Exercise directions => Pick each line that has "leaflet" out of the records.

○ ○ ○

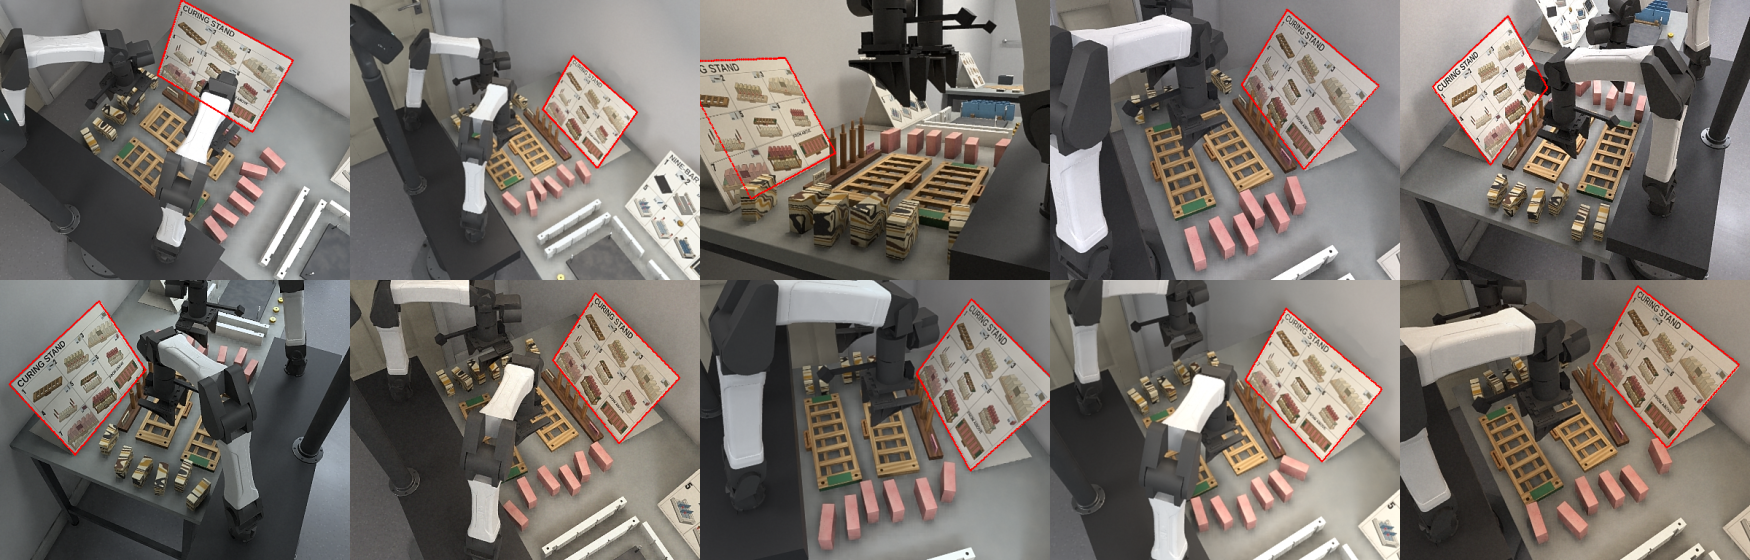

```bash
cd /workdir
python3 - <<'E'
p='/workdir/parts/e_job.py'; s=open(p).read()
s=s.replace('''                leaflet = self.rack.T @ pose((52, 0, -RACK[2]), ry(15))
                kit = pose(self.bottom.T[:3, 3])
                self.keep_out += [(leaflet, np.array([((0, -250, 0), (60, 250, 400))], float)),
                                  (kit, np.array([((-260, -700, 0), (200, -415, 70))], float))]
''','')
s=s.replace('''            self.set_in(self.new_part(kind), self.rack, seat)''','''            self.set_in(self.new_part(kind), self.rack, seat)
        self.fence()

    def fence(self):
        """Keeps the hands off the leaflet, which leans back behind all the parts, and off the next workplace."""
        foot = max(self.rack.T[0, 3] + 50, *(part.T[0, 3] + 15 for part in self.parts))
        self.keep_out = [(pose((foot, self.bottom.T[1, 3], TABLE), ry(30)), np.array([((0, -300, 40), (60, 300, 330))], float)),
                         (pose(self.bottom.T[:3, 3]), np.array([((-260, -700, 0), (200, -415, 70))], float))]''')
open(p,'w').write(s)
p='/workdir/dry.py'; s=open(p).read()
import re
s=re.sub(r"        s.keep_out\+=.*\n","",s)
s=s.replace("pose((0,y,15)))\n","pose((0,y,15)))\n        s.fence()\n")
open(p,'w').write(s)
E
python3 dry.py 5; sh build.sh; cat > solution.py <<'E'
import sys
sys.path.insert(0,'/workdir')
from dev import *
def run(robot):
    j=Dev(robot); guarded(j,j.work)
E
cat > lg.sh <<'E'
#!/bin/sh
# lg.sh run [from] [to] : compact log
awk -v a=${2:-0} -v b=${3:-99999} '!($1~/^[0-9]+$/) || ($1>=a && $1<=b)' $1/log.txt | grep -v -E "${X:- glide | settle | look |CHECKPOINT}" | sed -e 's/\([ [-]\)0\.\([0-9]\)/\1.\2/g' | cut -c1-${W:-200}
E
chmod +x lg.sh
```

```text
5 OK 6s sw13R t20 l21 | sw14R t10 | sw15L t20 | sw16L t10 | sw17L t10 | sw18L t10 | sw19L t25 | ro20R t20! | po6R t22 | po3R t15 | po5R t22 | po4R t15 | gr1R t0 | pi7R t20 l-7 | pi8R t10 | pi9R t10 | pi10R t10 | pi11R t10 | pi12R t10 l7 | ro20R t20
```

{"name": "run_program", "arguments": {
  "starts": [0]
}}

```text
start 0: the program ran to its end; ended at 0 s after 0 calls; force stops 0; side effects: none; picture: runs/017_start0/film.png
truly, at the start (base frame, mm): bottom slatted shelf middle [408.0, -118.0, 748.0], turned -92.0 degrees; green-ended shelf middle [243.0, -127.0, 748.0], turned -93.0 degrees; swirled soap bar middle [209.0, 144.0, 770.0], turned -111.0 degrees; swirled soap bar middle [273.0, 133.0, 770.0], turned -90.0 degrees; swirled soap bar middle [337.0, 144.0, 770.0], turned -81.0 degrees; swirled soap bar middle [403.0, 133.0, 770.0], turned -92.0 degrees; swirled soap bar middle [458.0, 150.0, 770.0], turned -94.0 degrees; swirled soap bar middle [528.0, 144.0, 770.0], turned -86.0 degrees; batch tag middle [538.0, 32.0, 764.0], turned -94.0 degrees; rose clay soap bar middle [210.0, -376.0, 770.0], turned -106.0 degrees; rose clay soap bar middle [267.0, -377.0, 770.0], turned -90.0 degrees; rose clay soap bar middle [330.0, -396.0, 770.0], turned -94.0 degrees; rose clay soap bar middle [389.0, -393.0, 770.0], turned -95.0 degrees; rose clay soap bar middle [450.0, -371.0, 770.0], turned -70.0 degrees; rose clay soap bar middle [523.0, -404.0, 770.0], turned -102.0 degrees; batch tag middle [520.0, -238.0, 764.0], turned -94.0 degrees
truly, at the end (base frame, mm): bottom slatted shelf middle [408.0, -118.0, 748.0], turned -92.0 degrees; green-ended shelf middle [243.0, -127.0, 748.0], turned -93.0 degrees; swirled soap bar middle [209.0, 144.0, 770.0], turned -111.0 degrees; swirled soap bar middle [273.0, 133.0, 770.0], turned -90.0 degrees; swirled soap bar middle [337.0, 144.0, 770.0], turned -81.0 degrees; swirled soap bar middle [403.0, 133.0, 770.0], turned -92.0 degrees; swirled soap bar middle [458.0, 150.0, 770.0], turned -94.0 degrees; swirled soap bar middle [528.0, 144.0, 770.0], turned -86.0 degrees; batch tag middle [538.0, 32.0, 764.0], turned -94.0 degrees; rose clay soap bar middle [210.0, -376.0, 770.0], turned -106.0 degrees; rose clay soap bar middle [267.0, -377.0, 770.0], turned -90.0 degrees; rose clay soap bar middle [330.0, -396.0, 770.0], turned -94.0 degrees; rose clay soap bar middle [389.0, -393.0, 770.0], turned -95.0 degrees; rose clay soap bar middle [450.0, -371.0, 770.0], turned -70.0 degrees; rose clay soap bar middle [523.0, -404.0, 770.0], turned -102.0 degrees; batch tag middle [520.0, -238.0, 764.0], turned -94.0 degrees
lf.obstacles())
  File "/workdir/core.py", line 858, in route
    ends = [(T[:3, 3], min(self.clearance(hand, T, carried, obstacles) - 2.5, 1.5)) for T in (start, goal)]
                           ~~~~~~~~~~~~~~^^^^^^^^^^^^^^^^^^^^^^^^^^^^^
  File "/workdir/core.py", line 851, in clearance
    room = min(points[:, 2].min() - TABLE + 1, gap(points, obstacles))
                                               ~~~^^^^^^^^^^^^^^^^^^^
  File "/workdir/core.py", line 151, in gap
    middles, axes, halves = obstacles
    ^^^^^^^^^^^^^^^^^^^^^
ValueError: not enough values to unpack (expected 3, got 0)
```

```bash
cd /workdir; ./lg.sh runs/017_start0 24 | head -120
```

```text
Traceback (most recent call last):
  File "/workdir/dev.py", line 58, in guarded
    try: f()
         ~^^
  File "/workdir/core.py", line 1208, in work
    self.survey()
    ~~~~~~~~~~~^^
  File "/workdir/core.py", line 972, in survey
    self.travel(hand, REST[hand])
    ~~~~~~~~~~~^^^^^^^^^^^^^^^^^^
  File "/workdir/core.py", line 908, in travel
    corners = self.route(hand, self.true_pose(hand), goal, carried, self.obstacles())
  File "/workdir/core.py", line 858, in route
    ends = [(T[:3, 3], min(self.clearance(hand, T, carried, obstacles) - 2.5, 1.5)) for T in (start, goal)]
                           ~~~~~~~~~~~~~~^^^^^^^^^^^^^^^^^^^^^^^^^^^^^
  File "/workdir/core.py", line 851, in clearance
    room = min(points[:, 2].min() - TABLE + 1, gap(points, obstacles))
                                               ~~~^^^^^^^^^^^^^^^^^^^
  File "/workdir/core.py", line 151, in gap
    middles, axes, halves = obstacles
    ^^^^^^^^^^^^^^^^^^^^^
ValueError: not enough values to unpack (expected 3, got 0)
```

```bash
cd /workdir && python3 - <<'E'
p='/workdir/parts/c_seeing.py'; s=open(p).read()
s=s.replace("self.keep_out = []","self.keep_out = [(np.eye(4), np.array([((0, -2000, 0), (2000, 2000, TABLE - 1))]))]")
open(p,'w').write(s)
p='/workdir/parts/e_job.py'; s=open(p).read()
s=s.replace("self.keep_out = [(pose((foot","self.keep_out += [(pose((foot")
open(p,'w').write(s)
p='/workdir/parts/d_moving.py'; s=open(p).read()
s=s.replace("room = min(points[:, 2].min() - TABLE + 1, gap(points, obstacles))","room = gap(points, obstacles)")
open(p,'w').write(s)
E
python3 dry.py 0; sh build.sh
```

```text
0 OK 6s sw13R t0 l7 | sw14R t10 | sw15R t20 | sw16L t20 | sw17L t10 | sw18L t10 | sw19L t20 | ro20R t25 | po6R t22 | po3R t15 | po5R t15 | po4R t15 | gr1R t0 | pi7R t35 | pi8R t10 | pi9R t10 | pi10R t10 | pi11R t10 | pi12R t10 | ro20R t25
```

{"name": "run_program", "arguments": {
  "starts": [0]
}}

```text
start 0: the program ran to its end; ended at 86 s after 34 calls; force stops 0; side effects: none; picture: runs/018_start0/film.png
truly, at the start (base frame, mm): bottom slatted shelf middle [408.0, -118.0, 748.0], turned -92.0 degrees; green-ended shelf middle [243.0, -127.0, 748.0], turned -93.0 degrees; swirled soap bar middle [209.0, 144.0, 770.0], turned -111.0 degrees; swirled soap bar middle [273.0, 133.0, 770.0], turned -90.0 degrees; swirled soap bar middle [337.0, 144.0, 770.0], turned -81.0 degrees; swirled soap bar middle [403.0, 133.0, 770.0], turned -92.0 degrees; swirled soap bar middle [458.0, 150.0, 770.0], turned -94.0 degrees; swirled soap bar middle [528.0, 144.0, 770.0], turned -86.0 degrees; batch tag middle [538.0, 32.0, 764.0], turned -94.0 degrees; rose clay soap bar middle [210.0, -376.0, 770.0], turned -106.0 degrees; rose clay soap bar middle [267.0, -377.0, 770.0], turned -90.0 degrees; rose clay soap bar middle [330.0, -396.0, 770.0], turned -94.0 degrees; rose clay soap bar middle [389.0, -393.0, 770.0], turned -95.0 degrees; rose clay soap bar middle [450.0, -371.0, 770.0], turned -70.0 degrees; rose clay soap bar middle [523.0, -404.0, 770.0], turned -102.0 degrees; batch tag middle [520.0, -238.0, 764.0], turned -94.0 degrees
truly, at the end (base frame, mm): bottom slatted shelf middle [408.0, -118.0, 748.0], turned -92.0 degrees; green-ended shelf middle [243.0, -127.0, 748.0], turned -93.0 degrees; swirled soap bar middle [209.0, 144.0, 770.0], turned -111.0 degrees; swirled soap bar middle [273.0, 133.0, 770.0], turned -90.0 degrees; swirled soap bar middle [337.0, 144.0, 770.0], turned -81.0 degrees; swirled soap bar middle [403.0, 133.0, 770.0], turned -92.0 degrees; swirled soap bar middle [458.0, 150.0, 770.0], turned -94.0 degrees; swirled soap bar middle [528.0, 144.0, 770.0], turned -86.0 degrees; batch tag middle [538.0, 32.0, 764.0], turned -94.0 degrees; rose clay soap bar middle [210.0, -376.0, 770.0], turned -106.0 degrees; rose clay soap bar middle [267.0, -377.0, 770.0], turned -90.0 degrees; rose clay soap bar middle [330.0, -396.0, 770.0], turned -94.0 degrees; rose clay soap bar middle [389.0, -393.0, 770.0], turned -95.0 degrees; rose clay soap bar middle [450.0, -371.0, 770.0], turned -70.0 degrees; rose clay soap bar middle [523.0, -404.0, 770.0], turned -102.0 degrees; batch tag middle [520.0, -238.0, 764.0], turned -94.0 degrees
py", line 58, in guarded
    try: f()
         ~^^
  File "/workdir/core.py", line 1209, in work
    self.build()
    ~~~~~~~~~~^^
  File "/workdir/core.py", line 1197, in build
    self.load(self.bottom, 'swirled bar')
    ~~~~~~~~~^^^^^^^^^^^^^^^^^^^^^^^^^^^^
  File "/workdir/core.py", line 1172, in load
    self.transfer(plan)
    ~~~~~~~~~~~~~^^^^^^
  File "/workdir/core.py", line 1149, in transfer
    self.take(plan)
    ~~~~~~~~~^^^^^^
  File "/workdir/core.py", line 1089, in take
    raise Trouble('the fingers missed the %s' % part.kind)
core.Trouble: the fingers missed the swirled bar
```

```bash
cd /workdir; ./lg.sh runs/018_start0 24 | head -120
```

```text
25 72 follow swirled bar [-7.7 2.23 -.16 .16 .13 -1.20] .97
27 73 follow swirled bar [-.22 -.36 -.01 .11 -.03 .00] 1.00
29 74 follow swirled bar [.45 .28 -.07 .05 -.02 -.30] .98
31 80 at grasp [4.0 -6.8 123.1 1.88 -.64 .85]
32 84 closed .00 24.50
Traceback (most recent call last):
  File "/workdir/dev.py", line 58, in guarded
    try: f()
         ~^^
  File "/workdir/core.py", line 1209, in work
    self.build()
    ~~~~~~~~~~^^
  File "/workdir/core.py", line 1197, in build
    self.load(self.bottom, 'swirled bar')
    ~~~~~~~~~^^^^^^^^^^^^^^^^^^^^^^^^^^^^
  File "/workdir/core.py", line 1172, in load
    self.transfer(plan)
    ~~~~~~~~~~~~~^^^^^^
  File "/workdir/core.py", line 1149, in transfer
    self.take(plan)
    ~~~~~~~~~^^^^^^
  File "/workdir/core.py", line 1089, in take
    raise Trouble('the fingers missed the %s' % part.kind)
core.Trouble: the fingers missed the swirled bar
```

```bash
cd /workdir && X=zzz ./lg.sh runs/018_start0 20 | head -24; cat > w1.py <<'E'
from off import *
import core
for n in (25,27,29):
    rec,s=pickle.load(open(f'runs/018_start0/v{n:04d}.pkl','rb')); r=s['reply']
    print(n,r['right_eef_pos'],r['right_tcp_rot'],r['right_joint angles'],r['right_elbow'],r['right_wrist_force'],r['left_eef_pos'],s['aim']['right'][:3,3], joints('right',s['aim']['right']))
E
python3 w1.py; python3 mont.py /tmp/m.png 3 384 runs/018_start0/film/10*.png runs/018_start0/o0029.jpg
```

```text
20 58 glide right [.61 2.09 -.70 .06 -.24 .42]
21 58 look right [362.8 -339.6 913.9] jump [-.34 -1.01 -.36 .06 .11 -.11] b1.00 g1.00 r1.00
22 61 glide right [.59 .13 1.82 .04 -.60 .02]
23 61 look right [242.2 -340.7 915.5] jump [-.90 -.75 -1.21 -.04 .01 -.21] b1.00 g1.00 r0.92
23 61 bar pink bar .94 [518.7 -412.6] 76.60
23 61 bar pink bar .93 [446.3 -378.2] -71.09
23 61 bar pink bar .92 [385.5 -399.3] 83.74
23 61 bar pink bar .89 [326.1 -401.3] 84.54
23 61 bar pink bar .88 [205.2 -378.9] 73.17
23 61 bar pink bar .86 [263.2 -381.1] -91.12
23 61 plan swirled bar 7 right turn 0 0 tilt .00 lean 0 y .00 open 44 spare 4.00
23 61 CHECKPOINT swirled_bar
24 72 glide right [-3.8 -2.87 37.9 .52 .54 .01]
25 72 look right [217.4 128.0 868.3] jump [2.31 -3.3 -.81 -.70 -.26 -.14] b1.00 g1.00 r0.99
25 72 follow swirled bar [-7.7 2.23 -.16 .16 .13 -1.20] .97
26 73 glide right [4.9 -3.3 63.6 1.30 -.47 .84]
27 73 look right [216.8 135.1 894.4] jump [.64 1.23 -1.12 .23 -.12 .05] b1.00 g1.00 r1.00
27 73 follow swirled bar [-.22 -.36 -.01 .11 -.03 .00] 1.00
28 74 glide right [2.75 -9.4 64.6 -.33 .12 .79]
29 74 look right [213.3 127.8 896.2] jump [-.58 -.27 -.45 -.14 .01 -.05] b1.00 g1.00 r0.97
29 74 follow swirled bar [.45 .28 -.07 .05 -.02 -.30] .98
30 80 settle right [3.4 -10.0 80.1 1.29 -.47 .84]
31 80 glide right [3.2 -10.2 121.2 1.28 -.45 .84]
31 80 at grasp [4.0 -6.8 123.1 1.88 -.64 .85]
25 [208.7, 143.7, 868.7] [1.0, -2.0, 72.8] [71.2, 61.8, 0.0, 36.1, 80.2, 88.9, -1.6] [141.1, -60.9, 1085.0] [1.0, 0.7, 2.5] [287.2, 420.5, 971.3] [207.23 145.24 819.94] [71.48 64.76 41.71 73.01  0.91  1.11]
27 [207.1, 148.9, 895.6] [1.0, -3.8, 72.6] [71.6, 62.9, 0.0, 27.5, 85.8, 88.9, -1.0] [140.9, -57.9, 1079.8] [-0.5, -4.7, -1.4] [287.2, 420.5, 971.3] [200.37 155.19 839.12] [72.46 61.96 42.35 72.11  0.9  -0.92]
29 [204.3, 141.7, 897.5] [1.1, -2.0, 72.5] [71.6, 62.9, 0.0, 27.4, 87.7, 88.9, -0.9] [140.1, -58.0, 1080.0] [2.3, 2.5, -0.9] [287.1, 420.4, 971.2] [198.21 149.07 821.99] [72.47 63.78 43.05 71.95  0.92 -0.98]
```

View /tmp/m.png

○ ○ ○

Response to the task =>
s=s.replace('''                leaflet = self.rack.T @ pose((52, 0, -RACK[2]), ry(15))
                self.keep_out += [(leaflet, np.array([((0, -250, 0), (60, 250, 400))], float)),
        """Keeps the hands off the leaflet, which leans back behind all the parts, and off the next workplace."""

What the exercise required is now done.